Missouri needed it too. The Bulldogs were unconscious from deep for the first few minutes of the game. (If the Bulldogs shoot their season percentage to start the game, Missouri is winning by 17 at the half.) And while they did eventually cool off, the Bulldogs still shot about 39% from deep in regulation, a cool 11% better than their season average.
Couple that with the fact that Mississippi State dominated the paint (36-22 in paint points) and crushed Missouri on the offensive glass (13 boards for 14 points), MSU played above its own head on offense. Missouri needed one of its best offensive performances of the season to fend off a hot, confident team. And got it.
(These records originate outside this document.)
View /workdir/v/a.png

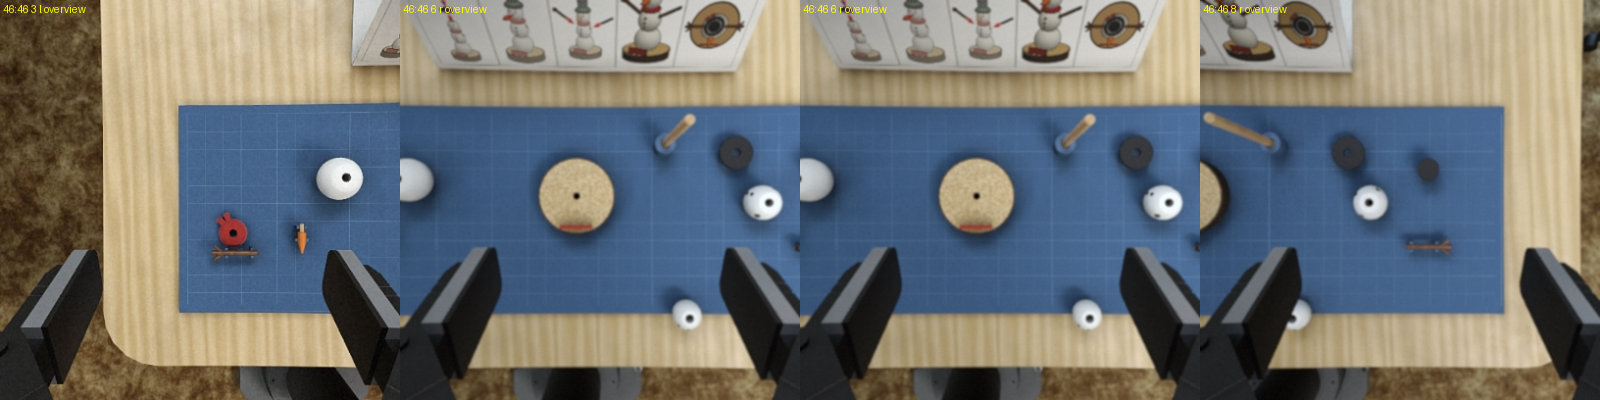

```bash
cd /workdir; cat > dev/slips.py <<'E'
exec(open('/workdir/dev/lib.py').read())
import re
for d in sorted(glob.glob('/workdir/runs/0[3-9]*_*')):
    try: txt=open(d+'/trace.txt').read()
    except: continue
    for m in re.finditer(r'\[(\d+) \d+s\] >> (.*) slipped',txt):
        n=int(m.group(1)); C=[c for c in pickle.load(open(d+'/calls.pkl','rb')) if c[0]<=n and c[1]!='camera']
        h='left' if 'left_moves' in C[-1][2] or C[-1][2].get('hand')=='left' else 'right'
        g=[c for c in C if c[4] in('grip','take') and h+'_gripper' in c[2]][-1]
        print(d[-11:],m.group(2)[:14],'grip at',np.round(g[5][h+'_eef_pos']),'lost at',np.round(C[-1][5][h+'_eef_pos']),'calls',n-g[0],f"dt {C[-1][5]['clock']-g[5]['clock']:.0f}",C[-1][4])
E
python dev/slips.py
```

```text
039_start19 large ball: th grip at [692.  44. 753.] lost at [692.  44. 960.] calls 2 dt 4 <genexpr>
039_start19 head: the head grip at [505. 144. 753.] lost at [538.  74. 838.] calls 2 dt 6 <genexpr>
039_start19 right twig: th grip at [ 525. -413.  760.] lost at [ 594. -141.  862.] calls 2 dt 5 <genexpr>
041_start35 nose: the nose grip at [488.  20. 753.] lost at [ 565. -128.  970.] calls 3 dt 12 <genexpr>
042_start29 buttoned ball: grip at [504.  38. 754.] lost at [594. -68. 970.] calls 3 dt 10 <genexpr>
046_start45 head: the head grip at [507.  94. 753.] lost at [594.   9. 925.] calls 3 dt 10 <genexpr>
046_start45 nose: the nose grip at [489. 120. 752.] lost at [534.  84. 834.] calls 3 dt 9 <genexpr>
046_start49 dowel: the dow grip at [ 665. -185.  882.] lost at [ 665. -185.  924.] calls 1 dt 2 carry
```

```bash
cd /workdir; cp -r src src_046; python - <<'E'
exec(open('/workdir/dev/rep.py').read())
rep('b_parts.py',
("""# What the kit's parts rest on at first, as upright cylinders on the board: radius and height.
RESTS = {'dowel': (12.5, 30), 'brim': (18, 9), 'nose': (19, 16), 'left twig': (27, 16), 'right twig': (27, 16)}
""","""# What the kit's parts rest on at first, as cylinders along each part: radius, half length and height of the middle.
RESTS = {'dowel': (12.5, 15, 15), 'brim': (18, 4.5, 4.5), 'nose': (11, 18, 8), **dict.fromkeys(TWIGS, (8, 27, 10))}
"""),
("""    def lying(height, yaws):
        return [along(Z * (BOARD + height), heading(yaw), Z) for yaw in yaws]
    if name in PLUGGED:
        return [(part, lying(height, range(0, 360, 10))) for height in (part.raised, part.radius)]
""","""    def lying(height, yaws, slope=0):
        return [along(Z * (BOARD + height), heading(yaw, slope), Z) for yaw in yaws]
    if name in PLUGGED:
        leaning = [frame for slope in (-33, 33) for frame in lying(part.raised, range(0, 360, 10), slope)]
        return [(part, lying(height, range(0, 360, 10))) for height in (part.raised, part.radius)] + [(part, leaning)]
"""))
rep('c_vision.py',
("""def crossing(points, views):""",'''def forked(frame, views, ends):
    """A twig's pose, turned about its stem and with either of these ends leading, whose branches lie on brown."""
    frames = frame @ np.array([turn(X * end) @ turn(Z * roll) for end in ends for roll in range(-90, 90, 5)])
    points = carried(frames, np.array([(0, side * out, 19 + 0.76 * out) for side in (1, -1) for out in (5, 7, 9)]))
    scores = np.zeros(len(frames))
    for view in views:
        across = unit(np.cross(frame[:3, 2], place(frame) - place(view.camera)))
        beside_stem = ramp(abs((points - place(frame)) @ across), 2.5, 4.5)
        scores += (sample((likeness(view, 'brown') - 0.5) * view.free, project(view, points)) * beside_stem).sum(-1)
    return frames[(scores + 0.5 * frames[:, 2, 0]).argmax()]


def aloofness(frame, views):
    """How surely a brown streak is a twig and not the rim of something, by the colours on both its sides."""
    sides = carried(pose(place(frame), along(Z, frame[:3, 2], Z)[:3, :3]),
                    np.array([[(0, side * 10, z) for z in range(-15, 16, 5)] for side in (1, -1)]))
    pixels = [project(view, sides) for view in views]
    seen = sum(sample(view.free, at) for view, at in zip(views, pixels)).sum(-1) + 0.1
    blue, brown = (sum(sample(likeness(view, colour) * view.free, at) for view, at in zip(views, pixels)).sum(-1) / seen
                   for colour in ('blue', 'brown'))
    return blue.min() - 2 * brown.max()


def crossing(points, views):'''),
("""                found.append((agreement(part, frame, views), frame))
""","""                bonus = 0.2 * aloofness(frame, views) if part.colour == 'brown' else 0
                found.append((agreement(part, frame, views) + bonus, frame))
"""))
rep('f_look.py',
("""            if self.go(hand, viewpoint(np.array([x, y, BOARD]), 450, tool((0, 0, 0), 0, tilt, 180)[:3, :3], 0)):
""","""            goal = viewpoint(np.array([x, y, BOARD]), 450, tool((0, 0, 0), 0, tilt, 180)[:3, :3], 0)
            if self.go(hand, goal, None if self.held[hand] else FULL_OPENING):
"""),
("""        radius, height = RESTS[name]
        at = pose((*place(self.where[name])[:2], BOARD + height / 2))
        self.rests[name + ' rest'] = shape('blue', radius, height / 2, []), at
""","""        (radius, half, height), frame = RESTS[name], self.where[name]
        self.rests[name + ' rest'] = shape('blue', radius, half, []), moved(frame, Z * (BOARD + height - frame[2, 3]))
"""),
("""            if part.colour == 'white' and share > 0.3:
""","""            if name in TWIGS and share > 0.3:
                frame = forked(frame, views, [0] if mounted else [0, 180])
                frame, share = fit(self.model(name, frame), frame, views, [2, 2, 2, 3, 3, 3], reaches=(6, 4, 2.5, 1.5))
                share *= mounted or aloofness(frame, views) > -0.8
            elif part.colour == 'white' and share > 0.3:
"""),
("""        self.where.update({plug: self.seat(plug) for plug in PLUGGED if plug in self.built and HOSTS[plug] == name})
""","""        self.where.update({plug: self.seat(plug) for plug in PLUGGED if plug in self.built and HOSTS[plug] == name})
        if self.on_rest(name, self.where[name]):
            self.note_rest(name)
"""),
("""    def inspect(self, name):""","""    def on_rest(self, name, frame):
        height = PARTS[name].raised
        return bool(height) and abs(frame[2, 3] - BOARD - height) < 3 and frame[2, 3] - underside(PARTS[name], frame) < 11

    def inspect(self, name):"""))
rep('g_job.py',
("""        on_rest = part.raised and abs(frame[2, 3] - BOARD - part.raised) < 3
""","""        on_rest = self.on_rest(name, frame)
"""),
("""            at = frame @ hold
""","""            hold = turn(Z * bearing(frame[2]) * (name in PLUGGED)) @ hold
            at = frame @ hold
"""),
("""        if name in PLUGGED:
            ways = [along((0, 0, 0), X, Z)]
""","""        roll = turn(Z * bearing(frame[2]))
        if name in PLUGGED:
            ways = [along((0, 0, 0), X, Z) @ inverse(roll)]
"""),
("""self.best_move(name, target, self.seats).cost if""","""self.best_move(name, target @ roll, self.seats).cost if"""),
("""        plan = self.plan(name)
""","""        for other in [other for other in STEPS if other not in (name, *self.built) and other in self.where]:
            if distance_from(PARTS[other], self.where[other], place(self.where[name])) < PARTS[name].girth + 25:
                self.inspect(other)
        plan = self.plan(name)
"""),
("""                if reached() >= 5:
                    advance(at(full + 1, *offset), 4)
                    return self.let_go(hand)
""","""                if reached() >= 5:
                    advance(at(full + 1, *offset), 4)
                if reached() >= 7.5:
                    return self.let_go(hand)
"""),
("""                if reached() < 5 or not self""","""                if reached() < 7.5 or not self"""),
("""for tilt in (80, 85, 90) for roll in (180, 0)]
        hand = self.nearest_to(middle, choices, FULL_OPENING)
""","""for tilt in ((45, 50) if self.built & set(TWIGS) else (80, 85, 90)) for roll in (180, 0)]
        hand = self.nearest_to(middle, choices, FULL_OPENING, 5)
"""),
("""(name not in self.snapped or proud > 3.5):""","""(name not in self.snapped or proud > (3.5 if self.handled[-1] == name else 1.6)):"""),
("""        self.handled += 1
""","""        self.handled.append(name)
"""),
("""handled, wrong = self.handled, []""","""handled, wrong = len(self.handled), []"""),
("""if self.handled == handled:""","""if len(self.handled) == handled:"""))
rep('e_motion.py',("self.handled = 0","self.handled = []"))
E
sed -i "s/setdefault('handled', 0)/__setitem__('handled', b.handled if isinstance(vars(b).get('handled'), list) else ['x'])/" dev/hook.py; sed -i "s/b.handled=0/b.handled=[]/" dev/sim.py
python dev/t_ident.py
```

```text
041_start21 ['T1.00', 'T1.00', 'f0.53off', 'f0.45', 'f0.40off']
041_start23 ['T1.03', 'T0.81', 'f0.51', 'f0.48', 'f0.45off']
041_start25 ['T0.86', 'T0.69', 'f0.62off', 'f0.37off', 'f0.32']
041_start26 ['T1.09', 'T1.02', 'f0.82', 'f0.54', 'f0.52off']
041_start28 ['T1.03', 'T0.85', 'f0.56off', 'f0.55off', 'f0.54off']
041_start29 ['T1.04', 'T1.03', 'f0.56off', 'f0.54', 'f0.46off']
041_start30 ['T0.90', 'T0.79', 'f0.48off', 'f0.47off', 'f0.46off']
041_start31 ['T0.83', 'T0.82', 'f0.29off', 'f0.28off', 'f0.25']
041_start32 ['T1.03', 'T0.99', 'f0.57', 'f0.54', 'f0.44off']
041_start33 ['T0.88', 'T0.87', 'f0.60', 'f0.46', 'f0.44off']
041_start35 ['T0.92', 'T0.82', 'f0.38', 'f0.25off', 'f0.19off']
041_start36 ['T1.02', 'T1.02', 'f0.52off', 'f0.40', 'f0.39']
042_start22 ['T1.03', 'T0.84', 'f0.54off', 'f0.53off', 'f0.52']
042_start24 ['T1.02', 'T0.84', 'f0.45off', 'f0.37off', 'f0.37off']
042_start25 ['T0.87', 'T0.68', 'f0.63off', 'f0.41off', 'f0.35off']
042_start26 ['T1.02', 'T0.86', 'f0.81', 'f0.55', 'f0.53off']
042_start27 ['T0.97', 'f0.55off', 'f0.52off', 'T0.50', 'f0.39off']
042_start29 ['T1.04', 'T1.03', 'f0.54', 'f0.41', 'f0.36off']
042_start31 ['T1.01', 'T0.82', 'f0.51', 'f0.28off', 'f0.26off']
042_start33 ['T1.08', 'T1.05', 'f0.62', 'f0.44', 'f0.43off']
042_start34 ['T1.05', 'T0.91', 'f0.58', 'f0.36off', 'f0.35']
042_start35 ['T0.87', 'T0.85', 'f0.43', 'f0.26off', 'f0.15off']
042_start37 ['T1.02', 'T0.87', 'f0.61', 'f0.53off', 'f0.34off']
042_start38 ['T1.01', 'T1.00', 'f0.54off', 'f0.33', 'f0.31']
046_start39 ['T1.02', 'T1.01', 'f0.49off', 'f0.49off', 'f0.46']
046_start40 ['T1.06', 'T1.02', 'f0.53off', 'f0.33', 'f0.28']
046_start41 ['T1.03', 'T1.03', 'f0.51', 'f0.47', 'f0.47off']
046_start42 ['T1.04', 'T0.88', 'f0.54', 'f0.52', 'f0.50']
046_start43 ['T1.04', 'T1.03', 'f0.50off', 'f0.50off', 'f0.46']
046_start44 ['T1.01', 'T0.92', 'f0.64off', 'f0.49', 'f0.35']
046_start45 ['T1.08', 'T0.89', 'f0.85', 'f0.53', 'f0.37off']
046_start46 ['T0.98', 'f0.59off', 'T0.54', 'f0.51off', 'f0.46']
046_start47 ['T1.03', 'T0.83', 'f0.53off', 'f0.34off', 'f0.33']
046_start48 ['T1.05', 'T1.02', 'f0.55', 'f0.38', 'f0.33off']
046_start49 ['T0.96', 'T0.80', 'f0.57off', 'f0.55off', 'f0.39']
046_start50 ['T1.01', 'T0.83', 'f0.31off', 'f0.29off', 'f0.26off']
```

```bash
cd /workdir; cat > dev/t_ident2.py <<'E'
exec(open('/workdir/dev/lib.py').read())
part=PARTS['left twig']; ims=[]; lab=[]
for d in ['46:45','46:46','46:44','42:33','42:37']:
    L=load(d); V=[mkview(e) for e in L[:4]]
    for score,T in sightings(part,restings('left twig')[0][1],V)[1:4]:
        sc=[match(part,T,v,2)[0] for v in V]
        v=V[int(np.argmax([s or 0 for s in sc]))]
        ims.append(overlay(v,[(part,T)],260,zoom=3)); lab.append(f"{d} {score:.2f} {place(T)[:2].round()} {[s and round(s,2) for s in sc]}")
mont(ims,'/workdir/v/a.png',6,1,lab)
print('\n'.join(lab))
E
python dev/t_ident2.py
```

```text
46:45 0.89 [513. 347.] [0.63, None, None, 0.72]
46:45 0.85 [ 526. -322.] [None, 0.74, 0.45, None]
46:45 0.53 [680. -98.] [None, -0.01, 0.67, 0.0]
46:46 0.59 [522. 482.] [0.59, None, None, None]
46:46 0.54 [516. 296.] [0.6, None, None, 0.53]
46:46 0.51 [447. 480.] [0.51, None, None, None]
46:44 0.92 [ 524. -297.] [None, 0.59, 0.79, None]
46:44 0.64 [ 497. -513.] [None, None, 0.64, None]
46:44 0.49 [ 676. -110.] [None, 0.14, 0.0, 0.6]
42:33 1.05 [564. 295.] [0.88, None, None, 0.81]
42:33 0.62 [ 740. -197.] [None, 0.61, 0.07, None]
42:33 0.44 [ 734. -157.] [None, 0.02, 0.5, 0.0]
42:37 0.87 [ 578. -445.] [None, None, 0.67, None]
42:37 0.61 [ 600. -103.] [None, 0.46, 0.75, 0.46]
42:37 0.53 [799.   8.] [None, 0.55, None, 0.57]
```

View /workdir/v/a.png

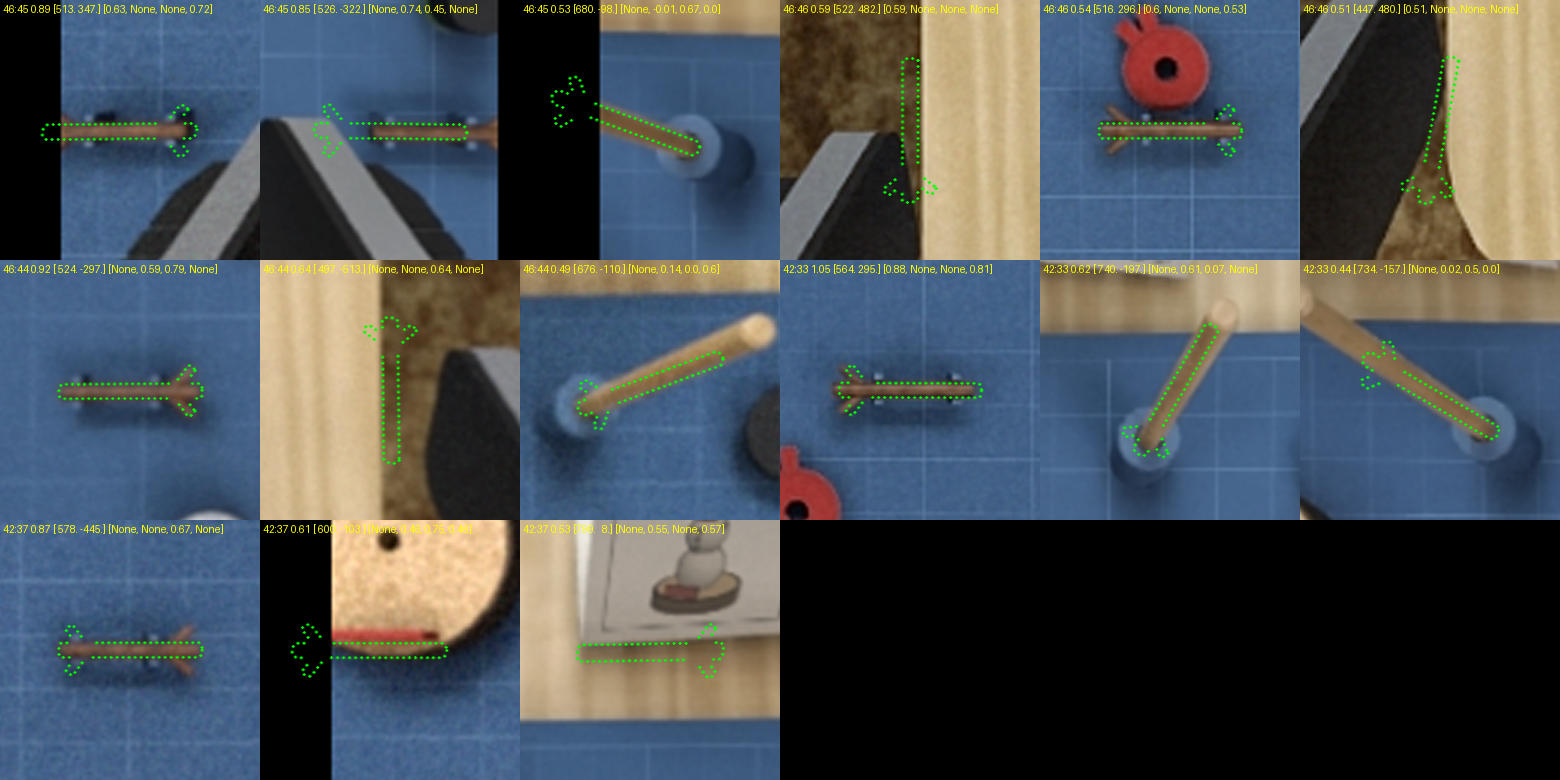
I was talking with our Matt Harris about this game on Saturday night, and he made a simple, powerful observation (always contributing, even when he’s away): despite falling victim to its biggest flaw, getting tough calls from the officials late in regulation, and coughing up a huge lead, Missouri was still able pull out a win.
Maybe some of it had to do with the Rally for Rhyan atmosphere and the guys having that added motivation. But let’s be honest about this element of it too: This is a game Missouri doesn’t win early in the year. They didn’t against West Virginia. They didn’t against Florida. Hell, they didn’t against Arkansas.
Starting with that Tennessee win, Missouri has slowly shown it has the ability to close games late. And now we know it can close out games that appear to have gone sideways. A team that once crumbled at the first sign of trouble showed it could take a haymaker from one of the league’s hottest, most desperate teams and still come back to take the fight.
After the game, Coach Martin said there’s no doubt in his mind this is a tournament team. For much of the past month, the Tigers haven’t shown us reason to think otherwise.